Eric Foner made much of Lincoln’s growing religiosity as his presidency progressed, but one wonders if the religious rhetoric of the Second Inaugural Address was not at least partly inspired by Julia Ward Howe’s Battle Hymn of the Republic (1861), with an almost identical appeal to Providence, hence an evasion of personal responsibility for the welfare of the freedmen, for Lincoln’s recurrent depression and sense of horror over the casualties of the Civil War must at least partly account for his distressing lack of personal security that allowed Booth’s conspiracy to triumph. It is not an unreasonable inference to suggest that Lincoln was suicidal, and not only at the end, when the country remained enraged, as it had been for many years over such matters as the expansion of slavery and states rights. Add to that the slaughter that we have just learned was underestimated in its numbers of killed and wounded–estimates now exceed 750,000, and perhaps that too is low! See http://www2.bupipedream.com/news/professor-rethinks-civil-war-death-toll-1.2613738.

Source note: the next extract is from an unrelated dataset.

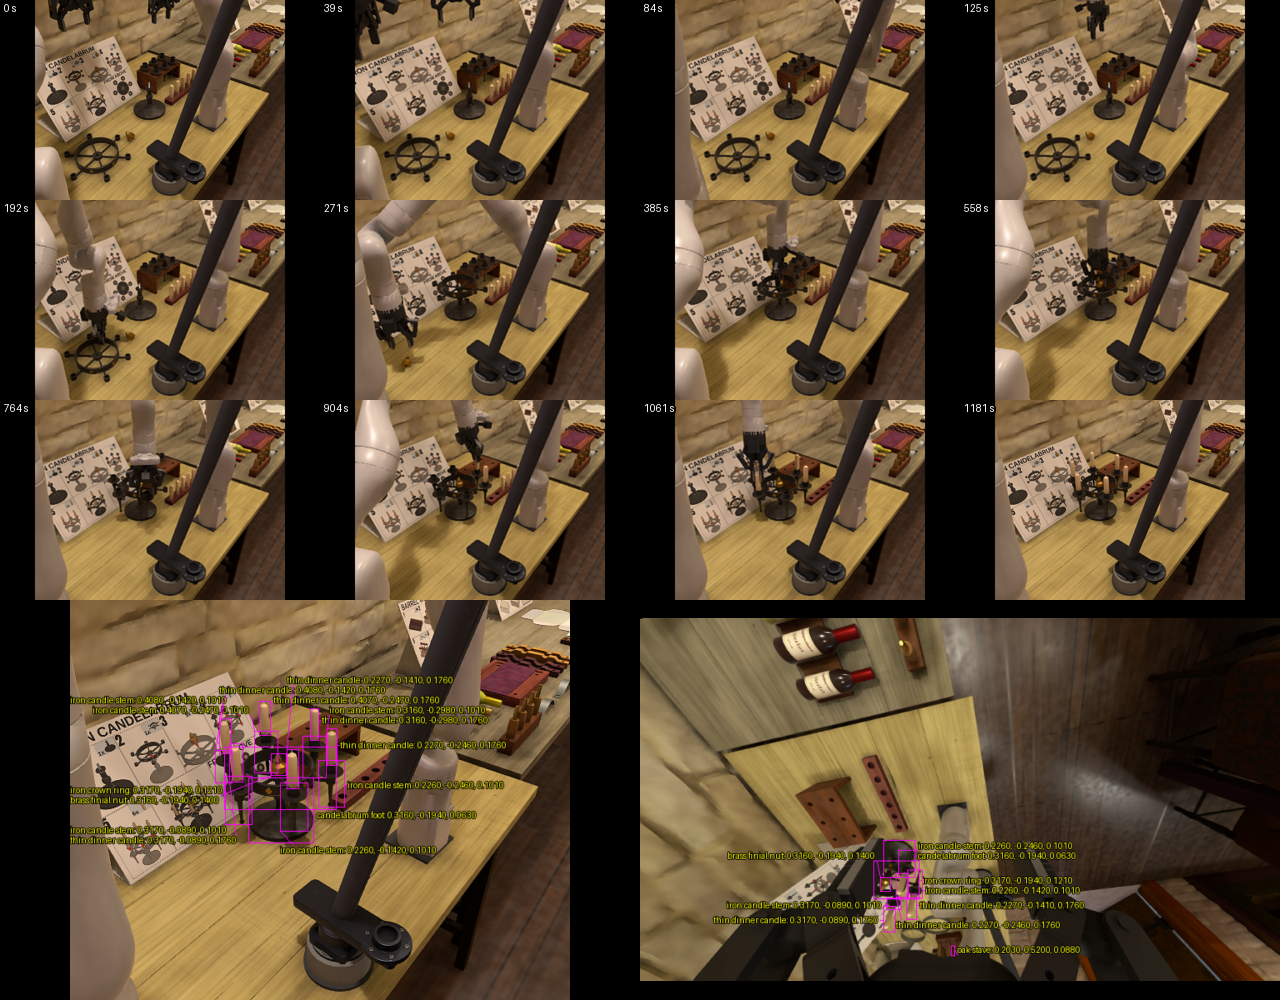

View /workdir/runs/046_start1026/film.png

I find it impossible to laud Lincoln’s record as a moderate who succeeded in conciliating sectional conflict, as O’Reilly imagines; no human being could have done. We are still fighting over the causes and conduct of the Civil War; the proposals of the so-called Radical Republicans might have done much to allay the bitterness that remains over this irrepressible, unresolved, traumatic and traumatizing conflict. (See https://clarespark.com/2011/02/20/are-we-still-fighting-the-civil-war/.) For a treatment of Herman Melville’s treatment of Robert E. Lee and the Civil War in general, see https://clarespark.com/2008/05/03/margoth-vs-robert-e-lee/. And oh, yes, I still maintain that the antislavery Senator from Massachusetts, Charles Sumner, was at least one contributor to Melville’s world-famous Captain Ahab. See https://clarespark.com/2009/10/05/charles-sumner-moderate-conservative-on-lifelong-learning/, for similarities between Sumner’s views and Ahab’s words.


[i]        David Hume had confidently asserted that unpredictability enters politics when factions are infiltrated by radical religion; by triumphalist hypermoralistic, hyper-rationalist puritan extremists: the link between cause and effect would no longer be obvious. See History of England, Vol. 6, year 1617. The Hume entry in the Encyclopedia Brittanica, 1971, presents Hume as a philosopher whose major contribution was his demonstration that there could be no theory of reality, no verification for our assertions of causality. Faced with the necessity of action we rely upon our habit of association and (subjective) beliefs. And yet Hume is described as a thinker who saw philosophy as “the inductive science of human nature.” He is not  described as a moderate or a Tory.